Aliyah mengangguk memberi isyarat agar istri Fathan itu masuk. Nabila menyapu setiap sudut kamar, tak ada foto pernikahan selayaknya yang ada di kamarnya. Dinding bercat putih itu hanya ada kalimat tauhid dan beberapa pigura yang membingkai piagam penghargaan Zahwa.
"Semenjak Zahwa pergi, kamar ini kosong," jelasnya.
Nabila mengangguk sembari terus mengamati kamar itu.
"Umi, kenapa nggak ada foto Zahwa? Atau foto saat Mas Fathan menikah dengan Zahwa?" Nabila membalikkan badan menatap Aliyah yang masih berdiri di depan pintu.
Aliyah menggeleng. "Zahwa sangat berhati-hati soal itu."
"Maksudnya?"
"Soal memajang foto, Zahwa memilih tidak memajangnya meski di kamar, karena dia khawatir foto-foto itu akan menjadi tempat tinggal jin."
Bibir Nabila membulat.
"Dia menyimpan semua foto di album atau di laptopnya."
Kembali bibirnya membulat kali ini sembari mengangguk. Matanya kembali menelisik semua yang ada di kamar Zahwa. Dia mencoba mencari celah untuk bisa membuktikan ucapan Yani soal Zahwa sudah kembali.
"Umi, ini apa?" Dahinya mengernyit saat melihat sarung tangan bayi yang berada di kolong meja rias. "Ini sarung tangan bayi, 'kan, Mi?" Nabila mengambil dan mengamati benda berwarna biru tersebut.
Aliyah awalnya terkejut, tetapi kemudian dia mengangguk dan tersenyum.
"Punya siapa, Mi? Umi bilang semenjak Zahwa pergi kamar ini tidak ada yang menempati, 'kan?"
"Betul, dan benda itu punya Zaki, anaknya Syamil."
Nabila menatap Aliyah.
"Kemarin mereka ke sini, dan menginap."
Mengangguk paham, Nabila menyerahkan sarung tangan bayi itu kepada Aliyah. "Kirain punya Zahwa," ujarnya sambil tersenyum tipis.

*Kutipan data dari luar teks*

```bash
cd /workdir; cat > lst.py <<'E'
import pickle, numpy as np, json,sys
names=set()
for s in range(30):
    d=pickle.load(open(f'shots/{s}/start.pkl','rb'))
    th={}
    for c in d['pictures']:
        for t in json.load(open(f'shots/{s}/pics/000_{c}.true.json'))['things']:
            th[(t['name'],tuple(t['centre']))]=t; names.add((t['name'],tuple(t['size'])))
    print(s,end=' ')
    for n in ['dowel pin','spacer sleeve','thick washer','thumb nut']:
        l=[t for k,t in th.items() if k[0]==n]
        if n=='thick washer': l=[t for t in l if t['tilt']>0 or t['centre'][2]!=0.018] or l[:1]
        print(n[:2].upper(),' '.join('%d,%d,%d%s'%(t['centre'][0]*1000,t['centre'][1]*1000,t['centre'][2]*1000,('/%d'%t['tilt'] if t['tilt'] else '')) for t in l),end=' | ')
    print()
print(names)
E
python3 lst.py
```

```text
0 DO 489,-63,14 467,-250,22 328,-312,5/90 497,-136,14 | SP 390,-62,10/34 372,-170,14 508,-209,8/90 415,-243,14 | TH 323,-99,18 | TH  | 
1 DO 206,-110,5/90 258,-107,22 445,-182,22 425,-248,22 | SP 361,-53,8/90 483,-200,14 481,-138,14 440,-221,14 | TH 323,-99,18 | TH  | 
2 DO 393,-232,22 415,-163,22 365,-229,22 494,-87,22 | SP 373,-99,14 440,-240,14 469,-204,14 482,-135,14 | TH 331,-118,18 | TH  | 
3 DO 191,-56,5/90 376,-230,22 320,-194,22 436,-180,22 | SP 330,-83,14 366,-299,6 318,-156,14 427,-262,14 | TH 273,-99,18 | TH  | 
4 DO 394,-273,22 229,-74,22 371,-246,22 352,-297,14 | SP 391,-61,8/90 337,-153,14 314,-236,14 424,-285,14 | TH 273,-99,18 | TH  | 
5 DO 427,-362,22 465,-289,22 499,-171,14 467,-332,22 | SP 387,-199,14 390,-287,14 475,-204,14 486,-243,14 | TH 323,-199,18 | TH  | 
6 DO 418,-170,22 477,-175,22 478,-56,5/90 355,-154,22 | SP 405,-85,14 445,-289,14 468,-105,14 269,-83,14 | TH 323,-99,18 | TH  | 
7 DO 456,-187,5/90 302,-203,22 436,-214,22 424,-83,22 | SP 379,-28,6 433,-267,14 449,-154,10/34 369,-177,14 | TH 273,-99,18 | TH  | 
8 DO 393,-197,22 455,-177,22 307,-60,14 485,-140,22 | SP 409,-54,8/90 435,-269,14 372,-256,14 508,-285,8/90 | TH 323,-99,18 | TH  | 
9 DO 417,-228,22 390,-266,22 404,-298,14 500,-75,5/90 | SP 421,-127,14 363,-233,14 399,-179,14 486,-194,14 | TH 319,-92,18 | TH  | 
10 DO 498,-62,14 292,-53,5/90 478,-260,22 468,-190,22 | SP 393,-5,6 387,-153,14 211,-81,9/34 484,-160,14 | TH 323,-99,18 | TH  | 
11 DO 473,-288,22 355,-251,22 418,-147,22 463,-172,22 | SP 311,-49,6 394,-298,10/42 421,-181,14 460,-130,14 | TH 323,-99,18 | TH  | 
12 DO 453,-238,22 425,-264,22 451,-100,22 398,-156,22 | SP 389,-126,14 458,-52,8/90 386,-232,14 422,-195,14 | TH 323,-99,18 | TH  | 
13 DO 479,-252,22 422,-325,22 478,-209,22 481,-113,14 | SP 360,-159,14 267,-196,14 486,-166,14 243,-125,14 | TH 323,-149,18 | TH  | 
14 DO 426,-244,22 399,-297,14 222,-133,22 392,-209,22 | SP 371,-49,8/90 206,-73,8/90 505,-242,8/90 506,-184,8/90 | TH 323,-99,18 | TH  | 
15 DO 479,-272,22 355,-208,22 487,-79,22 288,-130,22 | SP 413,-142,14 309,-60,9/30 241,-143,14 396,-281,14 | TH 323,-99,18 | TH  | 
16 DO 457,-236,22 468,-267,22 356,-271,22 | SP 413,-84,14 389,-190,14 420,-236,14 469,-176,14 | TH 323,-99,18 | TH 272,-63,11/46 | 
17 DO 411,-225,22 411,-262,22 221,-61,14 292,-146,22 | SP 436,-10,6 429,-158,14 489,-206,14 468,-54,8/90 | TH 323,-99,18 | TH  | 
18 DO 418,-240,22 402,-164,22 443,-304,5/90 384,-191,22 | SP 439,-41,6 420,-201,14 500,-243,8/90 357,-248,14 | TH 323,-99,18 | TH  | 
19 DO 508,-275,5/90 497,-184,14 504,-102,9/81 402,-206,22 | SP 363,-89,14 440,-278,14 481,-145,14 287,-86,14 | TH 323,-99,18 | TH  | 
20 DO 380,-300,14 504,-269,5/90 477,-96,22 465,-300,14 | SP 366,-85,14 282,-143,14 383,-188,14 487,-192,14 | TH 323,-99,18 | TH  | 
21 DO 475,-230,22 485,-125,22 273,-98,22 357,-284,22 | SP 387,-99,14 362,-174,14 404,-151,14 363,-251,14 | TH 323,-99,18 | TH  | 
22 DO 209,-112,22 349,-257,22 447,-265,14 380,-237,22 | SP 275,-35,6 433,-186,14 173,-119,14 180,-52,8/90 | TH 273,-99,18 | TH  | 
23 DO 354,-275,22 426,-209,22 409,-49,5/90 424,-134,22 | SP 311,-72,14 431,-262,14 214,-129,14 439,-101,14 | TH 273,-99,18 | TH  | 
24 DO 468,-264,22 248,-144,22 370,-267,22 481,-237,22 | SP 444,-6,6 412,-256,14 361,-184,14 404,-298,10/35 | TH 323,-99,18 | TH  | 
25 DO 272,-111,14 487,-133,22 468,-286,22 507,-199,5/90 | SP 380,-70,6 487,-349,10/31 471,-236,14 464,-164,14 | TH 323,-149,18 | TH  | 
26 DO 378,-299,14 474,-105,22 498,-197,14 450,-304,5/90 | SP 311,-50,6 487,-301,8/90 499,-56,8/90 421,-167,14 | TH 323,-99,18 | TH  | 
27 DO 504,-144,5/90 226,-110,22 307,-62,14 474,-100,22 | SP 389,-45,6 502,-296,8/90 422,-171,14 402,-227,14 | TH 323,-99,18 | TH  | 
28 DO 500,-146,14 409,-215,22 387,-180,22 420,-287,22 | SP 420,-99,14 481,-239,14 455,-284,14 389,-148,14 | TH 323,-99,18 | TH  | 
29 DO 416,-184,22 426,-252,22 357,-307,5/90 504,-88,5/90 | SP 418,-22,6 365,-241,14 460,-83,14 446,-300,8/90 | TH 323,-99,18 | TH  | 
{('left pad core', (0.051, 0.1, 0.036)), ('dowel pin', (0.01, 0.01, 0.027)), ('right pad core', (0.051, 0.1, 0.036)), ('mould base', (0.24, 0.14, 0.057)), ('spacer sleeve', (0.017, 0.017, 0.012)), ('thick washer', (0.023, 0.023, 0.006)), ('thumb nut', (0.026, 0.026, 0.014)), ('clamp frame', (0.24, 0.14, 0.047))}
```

"Zahwa? Untuk apa dia menyimpan sarung tangan bayi?" Aliyah mulai merasa jika ada yang sangat ingin Nabila ketahui.
"Mungkin Zahwa dan Mas Fathan pernah membeli karena menginginkan keturunan."
Nabila kemudian duduk di depan meja rias. Matanya terus menelisik.
"Nabila, Umi pikir kamu sudah tahu seperti apa kamar Zahwa, sekarang gimana kalau kita menikmati kudapan yang sudah disediakan?"
Menarik napas dalam-dalam, Nabila mengangguk.
**
Wajah Bu Sofi berseri melihat Fathan muncul. Sigap dia menyeduh kopi hitam untuk menantu Ustaz Soleh tesebut.
"Lama sekali nggak mampir, Ustaz." Ucapnya sembari menyodorkan secangkir kopi hitam.
"Iya, Bu. Ini pas ada waktu jadi saya sempatkan mampir mencicipi kopi Bu Sofi." Fathan tersenyum lalu perlahan menyesap kopinya.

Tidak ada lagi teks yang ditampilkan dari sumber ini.